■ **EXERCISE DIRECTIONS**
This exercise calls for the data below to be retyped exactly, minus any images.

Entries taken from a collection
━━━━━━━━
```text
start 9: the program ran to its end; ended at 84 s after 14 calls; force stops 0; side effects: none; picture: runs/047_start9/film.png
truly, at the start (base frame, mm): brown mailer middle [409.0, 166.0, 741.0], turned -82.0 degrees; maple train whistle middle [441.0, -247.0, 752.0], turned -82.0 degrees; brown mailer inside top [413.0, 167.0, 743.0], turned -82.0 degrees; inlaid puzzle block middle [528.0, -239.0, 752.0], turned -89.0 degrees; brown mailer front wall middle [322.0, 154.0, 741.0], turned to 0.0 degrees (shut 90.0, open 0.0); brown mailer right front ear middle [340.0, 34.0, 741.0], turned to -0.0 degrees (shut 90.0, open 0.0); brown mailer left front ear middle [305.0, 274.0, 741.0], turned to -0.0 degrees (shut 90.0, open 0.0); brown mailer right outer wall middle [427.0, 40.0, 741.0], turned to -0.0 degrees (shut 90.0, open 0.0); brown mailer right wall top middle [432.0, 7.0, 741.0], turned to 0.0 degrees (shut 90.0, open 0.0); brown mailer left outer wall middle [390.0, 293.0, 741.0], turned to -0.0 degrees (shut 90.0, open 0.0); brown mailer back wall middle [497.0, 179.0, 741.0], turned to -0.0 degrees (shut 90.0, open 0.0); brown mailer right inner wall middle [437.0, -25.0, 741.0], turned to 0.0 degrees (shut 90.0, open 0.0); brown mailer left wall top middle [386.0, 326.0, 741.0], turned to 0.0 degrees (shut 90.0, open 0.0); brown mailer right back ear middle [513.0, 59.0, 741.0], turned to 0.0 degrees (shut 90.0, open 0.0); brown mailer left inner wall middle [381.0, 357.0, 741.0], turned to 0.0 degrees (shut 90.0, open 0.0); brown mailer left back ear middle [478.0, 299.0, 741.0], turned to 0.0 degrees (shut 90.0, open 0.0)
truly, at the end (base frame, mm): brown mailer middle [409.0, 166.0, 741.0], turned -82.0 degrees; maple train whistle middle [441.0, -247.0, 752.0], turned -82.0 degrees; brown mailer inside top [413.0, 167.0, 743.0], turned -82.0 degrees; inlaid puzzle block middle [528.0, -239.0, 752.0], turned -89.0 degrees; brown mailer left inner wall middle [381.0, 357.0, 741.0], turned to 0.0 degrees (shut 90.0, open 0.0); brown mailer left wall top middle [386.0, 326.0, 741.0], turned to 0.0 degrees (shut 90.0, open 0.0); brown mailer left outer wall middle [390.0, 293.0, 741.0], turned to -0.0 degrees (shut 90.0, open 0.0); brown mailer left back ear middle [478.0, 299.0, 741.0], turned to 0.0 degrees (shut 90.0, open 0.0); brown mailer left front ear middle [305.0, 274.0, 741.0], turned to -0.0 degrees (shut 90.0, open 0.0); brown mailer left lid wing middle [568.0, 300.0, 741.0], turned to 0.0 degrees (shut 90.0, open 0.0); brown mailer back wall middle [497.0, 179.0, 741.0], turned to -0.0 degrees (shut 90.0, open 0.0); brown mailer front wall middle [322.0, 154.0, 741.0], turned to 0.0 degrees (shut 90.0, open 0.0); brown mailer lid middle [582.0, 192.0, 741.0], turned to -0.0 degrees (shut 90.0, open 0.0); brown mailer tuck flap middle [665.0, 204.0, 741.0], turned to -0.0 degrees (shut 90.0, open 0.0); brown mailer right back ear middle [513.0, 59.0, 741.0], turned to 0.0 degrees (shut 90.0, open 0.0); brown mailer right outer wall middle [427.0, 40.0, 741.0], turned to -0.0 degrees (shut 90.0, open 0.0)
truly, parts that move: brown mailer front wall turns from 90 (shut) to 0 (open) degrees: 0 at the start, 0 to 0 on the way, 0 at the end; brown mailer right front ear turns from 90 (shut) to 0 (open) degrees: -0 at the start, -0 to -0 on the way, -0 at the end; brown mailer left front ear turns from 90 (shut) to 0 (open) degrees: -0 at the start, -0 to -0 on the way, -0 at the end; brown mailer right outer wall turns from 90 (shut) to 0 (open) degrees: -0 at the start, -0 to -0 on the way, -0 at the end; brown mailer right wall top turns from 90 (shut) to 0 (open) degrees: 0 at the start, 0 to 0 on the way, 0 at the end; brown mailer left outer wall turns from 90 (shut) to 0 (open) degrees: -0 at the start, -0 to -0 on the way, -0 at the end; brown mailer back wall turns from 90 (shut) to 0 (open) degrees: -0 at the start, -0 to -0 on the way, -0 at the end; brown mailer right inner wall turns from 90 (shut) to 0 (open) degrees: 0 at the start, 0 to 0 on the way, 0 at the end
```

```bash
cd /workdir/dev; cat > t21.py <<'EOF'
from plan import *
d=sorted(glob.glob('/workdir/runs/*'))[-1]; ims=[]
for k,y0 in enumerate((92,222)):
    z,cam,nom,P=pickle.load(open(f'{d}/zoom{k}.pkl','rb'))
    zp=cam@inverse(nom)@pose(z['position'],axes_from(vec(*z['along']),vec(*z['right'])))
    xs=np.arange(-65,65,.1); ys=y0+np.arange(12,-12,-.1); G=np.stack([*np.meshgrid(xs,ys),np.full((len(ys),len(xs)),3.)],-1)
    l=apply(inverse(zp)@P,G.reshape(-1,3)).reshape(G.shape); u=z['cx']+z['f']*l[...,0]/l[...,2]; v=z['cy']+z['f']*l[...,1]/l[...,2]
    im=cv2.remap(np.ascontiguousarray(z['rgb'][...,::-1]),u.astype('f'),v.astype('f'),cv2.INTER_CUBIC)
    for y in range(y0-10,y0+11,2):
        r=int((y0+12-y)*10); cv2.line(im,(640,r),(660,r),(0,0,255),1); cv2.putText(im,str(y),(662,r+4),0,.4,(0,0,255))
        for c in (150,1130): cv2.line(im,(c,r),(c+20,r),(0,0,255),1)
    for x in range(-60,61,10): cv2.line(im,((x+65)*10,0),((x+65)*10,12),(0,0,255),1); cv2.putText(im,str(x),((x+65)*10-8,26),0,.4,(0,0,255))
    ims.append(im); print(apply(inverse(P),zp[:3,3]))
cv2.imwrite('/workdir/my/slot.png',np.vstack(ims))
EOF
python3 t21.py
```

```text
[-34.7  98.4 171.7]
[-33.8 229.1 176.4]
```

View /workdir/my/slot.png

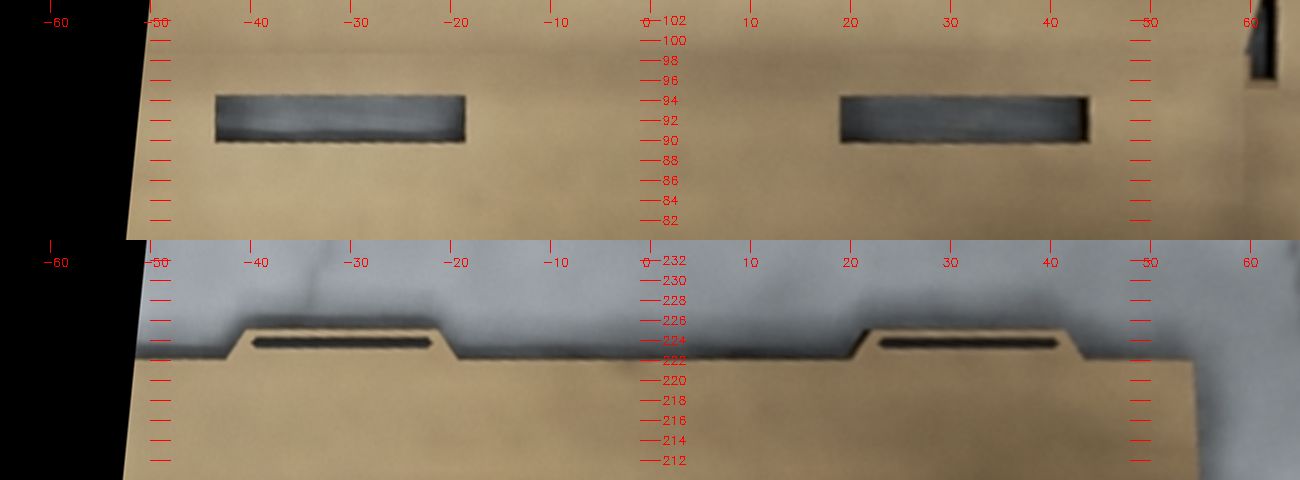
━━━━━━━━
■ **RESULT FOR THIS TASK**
```text
start 9: the program ran to its end; ended at 84 s after 14 calls; force stops 0; side effects: none; picture: runs/047_start9/film.png
truly, at the start (base frame, mm): brown mailer middle [409.0, 166.0, 741.0], turned -82.0 degrees; maple train whistle middle [441.0, -247.0, 752.0], turned -82.0 degrees; brown mailer inside top [413.0, 167.0, 743.0], turned -82.0 degrees; inlaid puzzle block middle [528.0, -239.0, 752.0], turned -89.0 degrees; brown mailer front wall middle [322.0, 154.0, 741.0], turned to 0.0 degrees (shut 90.0, open 0.0); brown mailer right front ear middle [340.0, 34.0, 741.0], turned to -0.0 degrees (shut 90.0, open 0.0); brown mailer left front ear middle [305.0, 274.0, 741.0], turned to -0.0 degrees (shut 90.0, open 0.0); brown mailer right outer wall middle [427.0, 40.0, 741.0], turned to -0.0 degrees (shut 90.0, open 0.0); brown mailer right wall top middle [432.0, 7.0, 741.0], turned to 0.0 degrees (shut 90.0, open 0.0); brown mailer left outer wall middle [390.0, 293.0, 741.0], turned to -0.0 degrees (shut 90.0, open 0.0); brown mailer back wall middle [497.0, 179.0, 741.0], turned to -0.0 degrees (shut 90.0, open 0.0); brown mailer right inner wall middle [437.0, -25.0, 741.0], turned to 0.0 degrees (shut 90.0, open 0.0); brown mailer left wall top middle [386.0, 326.0, 741.0], turned to 0.0 degrees (shut 90.0, open 0.0); brown mailer right back ear middle [513.0, 59.0, 741.0], turned to 0.0 degrees (shut 90.0, open 0.0); brown mailer left inner wall middle [381.0, 357.0, 741.0], turned to 0.0 degrees (shut 90.0, open 0.0); brown mailer left back ear middle [478.0, 299.0, 741.0], turned to 0.0 degrees (shut 90.0, open 0.0)
truly, at the end (base frame, mm): brown mailer middle [409.0, 166.0, 741.0], turned -82.0 degrees; maple train whistle middle [441.0, -247.0, 752.0], turned -82.0 degrees; brown mailer inside top [413.0, 167.0, 743.0], turned -82.0 degrees; inlaid puzzle block middle [528.0, -239.0, 752.0], turned -89.0 degrees; brown mailer left inner wall middle [381.0, 357.0, 741.0], turned to 0.0 degrees (shut 90.0, open 0.0); brown mailer left wall top middle [386.0, 326.0, 741.0], turned to 0.0 degrees (shut 90.0, open 0.0); brown mailer left outer wall middle [390.0, 293.0, 741.0], turned to -0.0 degrees (shut 90.0, open 0.0); brown mailer left back ear middle [478.0, 299.0, 741.0], turned to 0.0 degrees (shut 90.0, open 0.0); brown mailer left front ear middle [305.0, 274.0, 741.0], turned to -0.0 degrees (shut 90.0, open 0.0); brown mailer left lid wing middle [568.0, 300.0, 741.0], turned to 0.0 degrees (shut 90.0, open 0.0); brown mailer back wall middle [497.0, 179.0, 741.0], turned to -0.0 degrees (shut 90.0, open 0.0); brown mailer front wall middle [322.0, 154.0, 741.0], turned to 0.0 degrees (shut 90.0, open 0.0); brown mailer lid middle [582.0, 192.0, 741.0], turned to -0.0 degrees (shut 90.0, open 0.0); brown mailer tuck flap middle [665.0, 204.0, 741.0], turned to -0.0 degrees (shut 90.0, open 0.0); brown mailer right back ear middle [513.0, 59.0, 741.0], turned to 0.0 degrees (shut 90.0, open 0.0); brown mailer right outer wall middle [427.0, 40.0, 741.0], turned to -0.0 degrees (shut 90.0, open 0.0)
truly, parts that move: brown mailer front wall turns from 90 (shut) to 0 (open) degrees: 0 at the start, 0 to 0 on the way, 0 at the end; brown mailer right front ear turns from 90 (shut) to 0 (open) degrees: -0 at the start, -0 to -0 on the way, -0 at the end; brown mailer left front ear turns from 90 (shut) to 0 (open) degrees: -0 at the start, -0 to -0 on the way, -0 at the end; brown mailer right outer wall turns from 90 (shut) to 0 (open) degrees: -0 at the start, -0 to -0 on the way, -0 at the end; brown mailer right wall top turns from 90 (shut) to 0 (open) degrees: 0 at the start, 0 to 0 on the way, 0 at the end; brown mailer left outer wall turns from 90 (shut) to 0 (open) degrees: -0 at the start, -0 to -0 on the way, -0 at the end; brown mailer back wall turns from 90 (shut) to 0 (open) degrees: -0 at the start, -0 to -0 on the way, -0 at the end; brown mailer right inner wall turns from 90 (shut) to 0 (open) degrees: 0 at the start, 0 to 0 on the way, 0 at the end
```

```bash
cd /workdir/dev; cat > t21.py <<'EOF'
from plan import *
d=sorted(glob.glob('/workdir/runs/*'))[-1]; ims=[]
for k,y0 in enumerate((92,222)):
    z,cam,nom,P=pickle.load(open(f'{d}/zoom{k}.pkl','rb'))
    zp=cam@inverse(nom)@pose(z['position'],axes_from(vec(*z['along']),vec(*z['right'])))
    xs=np.arange(-65,65,.1); ys=y0+np.arange(12,-12,-.1); G=np.stack([*np.meshgrid(xs,ys),np.full((len(ys),len(xs)),3.)],-1)
    l=apply(inverse(zp)@P,G.reshape(-1,3)).reshape(G.shape); u=z['cx']+z['f']*l[...,0]/l[...,2]; v=z['cy']+z['f']*l[...,1]/l[...,2]
    im=cv2.remap(np.ascontiguousarray(z['rgb'][...,::-1]),u.astype('f'),v.astype('f'),cv2.INTER_CUBIC)
    for y in range(y0-10,y0+11,2):
        r=int((y0+12-y)*10); cv2.line(im,(640,r),(660,r),(0,0,255),1); cv2.putText(im,str(y),(662,r+4),0,.4,(0,0,255))
        for c in (150,1130): cv2.line(im,(c,r),(c+20,r),(0,0,255),1)
    for x in range(-60,61,10): cv2.line(im,((x+65)*10,0),((x+65)*10,12),(0,0,255),1); cv2.putText(im,str(x),((x+65)*10-8,26),0,.4,(0,0,255))
    ims.append(im); print(apply(inverse(P),zp[:3,3]))
cv2.imwrite('/workdir/my/slot.png',np.vstack(ims))
EOF
python3 t21.py
```

```text
[-34.7  98.4 171.7]
[-33.8 229.1 176.4]
```

View /workdir/my/slot.png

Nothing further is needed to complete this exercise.